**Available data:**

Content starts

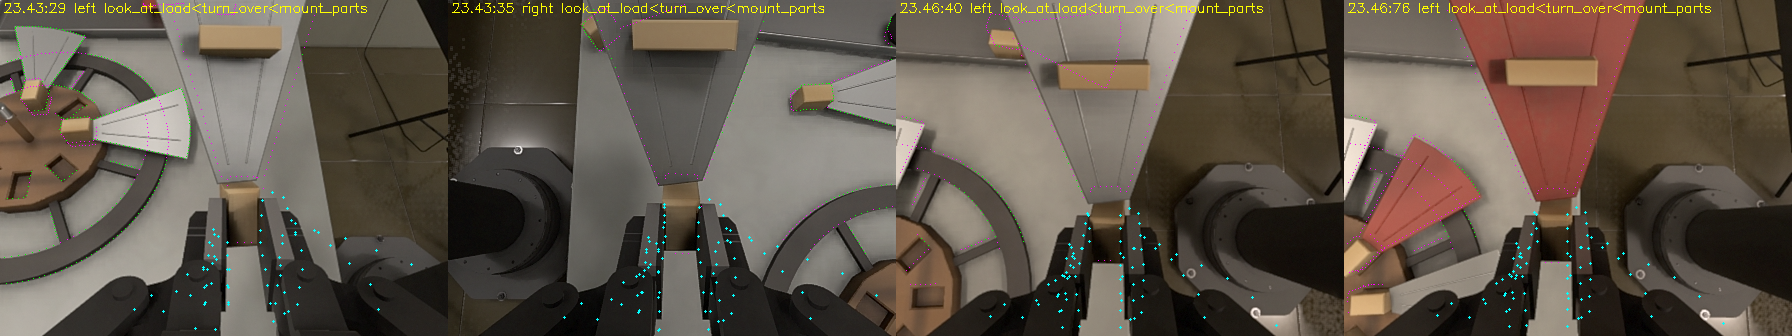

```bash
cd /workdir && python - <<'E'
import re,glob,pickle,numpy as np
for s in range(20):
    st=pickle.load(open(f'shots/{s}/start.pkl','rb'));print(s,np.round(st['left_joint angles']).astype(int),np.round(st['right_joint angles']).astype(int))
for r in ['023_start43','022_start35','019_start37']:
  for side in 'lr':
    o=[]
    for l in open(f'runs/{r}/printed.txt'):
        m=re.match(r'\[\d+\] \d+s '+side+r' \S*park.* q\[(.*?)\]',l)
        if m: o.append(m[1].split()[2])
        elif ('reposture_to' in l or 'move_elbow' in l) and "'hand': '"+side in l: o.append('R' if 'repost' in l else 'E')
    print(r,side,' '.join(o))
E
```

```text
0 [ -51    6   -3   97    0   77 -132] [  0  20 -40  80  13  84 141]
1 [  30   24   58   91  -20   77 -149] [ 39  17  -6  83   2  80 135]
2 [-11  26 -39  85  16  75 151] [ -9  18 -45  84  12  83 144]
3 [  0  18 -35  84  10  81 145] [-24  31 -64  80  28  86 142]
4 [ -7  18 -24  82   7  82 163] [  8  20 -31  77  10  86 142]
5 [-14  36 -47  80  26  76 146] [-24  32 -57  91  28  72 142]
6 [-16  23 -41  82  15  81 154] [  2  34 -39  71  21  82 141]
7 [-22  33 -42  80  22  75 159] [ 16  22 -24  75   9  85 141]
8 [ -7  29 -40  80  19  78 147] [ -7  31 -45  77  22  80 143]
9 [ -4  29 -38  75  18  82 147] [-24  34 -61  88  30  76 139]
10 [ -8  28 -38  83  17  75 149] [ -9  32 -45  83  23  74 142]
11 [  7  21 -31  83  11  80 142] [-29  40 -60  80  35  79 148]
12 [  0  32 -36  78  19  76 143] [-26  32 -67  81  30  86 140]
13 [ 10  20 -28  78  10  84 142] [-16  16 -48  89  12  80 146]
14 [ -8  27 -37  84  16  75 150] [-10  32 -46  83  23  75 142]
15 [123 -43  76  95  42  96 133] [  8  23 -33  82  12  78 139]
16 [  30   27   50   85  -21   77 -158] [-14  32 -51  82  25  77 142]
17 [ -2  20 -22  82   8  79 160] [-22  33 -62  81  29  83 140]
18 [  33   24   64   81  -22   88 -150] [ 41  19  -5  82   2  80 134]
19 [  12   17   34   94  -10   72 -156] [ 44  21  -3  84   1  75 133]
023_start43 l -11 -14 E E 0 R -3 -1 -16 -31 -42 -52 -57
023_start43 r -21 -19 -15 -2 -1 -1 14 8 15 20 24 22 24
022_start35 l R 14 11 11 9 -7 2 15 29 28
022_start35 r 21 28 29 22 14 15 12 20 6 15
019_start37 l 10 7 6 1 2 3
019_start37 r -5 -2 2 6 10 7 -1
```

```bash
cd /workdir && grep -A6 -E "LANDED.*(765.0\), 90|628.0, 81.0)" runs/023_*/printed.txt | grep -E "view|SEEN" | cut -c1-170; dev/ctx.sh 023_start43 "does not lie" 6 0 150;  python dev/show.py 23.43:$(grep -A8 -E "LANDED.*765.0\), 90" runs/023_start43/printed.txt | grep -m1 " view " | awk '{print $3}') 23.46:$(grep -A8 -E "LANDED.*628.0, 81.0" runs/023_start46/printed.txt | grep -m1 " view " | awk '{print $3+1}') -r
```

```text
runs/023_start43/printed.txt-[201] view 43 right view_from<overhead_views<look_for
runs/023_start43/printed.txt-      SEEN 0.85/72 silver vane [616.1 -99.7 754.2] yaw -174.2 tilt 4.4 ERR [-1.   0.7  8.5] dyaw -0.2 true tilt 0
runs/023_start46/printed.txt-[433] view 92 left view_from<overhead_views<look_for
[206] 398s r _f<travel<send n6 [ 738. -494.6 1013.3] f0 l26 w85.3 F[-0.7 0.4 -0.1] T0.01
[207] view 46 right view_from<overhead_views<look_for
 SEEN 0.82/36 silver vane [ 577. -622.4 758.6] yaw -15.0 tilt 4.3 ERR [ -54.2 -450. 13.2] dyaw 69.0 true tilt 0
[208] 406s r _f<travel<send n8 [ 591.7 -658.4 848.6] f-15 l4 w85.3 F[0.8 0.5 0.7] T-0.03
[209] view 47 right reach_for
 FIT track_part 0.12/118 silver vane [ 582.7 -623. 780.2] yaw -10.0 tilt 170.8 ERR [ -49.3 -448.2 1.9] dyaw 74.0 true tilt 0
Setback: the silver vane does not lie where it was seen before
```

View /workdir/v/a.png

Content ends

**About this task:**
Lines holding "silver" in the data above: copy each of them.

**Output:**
runs/023_start43/printed.txt-      SEEN 0.85/72 silver vane [616.1 -99.7 754.2] yaw -174.2 tilt 4.4 ERR [-1.   0.7  8.5] dyaw -0.2 true tilt 0
 SEEN 0.82/36 silver vane [ 577. -622.4 758.6] yaw -15.0 tilt 4.3 ERR [ -54.2 -450. 13.2] dyaw 69.0 true tilt 0
 FIT track_part 0.12/118 silver vane [ 582.7 -623. 780.2] yaw -10.0 tilt 170.8 ERR [ -49.3 -448.2 1.9] dyaw 74.0 true tilt 0
Setback: the silver vane does not lie where it was seen before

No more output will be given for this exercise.